CSA-SHE: Channel and Spatial Attention With Selective Homomorphic Encryption for Privacy-Preserving Semantic Communication in Space–Air–Ground Integrated Networks
Abstract
Space-Air-Ground Integrated Networks (SAGINs) represent a revolutionary paradigm to attain seamless and ubiquitous connectivity by incorporating space-based, aerial, and ground communication systems. Semantic communication in SAGINs is a promise to improve transmission efficiency by conveying only the meaning of data rather than raw bits. However, there are risks associated with transmitting semantic-rich data over insecure channels. Sensitive information leakage poses security challenges for node-to-node semantic communications. This paper addresses this problem when face images are transmitted over wireless channels in the presence of an illegitimate receiver.
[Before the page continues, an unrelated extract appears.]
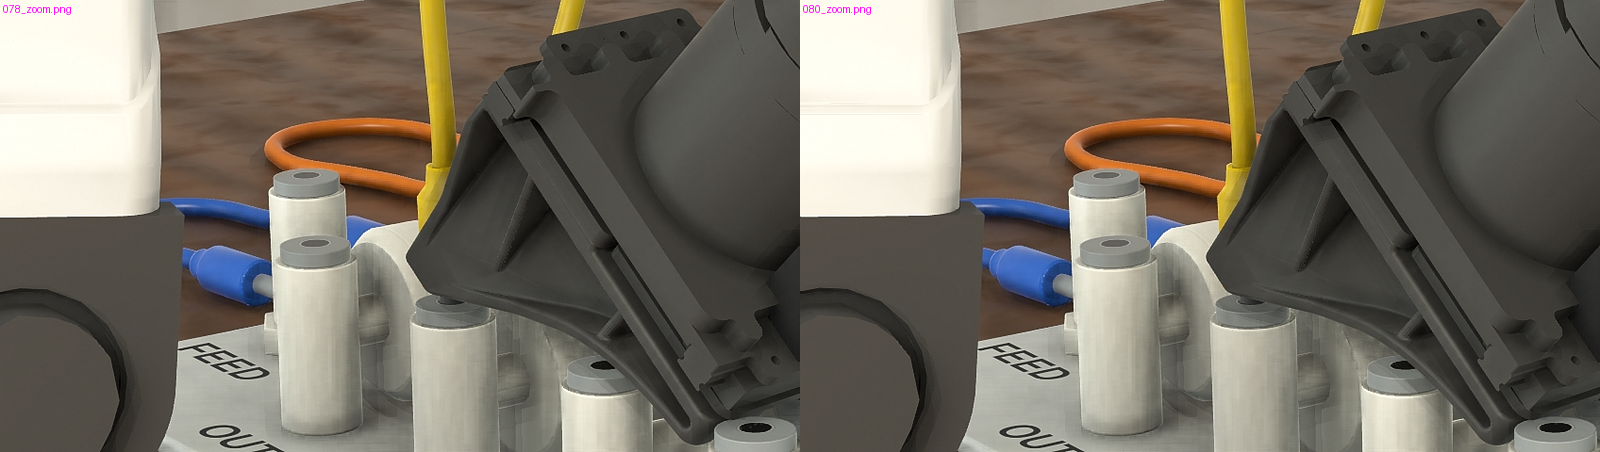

The paper proposes a new semantic communication approach that ensures privacy by applying selective homomorphic encryption (SHE) for protection and deprotection. The scheme represents a cutting-edge direction that blends privacy-preserving computation with deep visual understanding. The proposed system leverages the potential of channel and spatial attention (CSA) mechanisms for communicating nodes’ architectures and optimization. It exploits the selective homomorphic encryption for facial landmarks-aware encryption, where feature-level adaptivity is employed to ensure semantic information is securely conveyed from the high-altitude platform station (HAPS) node to the legitimate receiver on the ground. Simulation findings indicate the proposed scheme’s efficiency in preventing ground illegitimate receivers from reconstructing valuable face regions of interest (ROIs) while ensuring high-fidelity legitimate full image reconstruction. Furthermore, the proposed system reveals that applying attention mechanisms and encrypting only semantic features of interest can lead to lower processing and communication costs.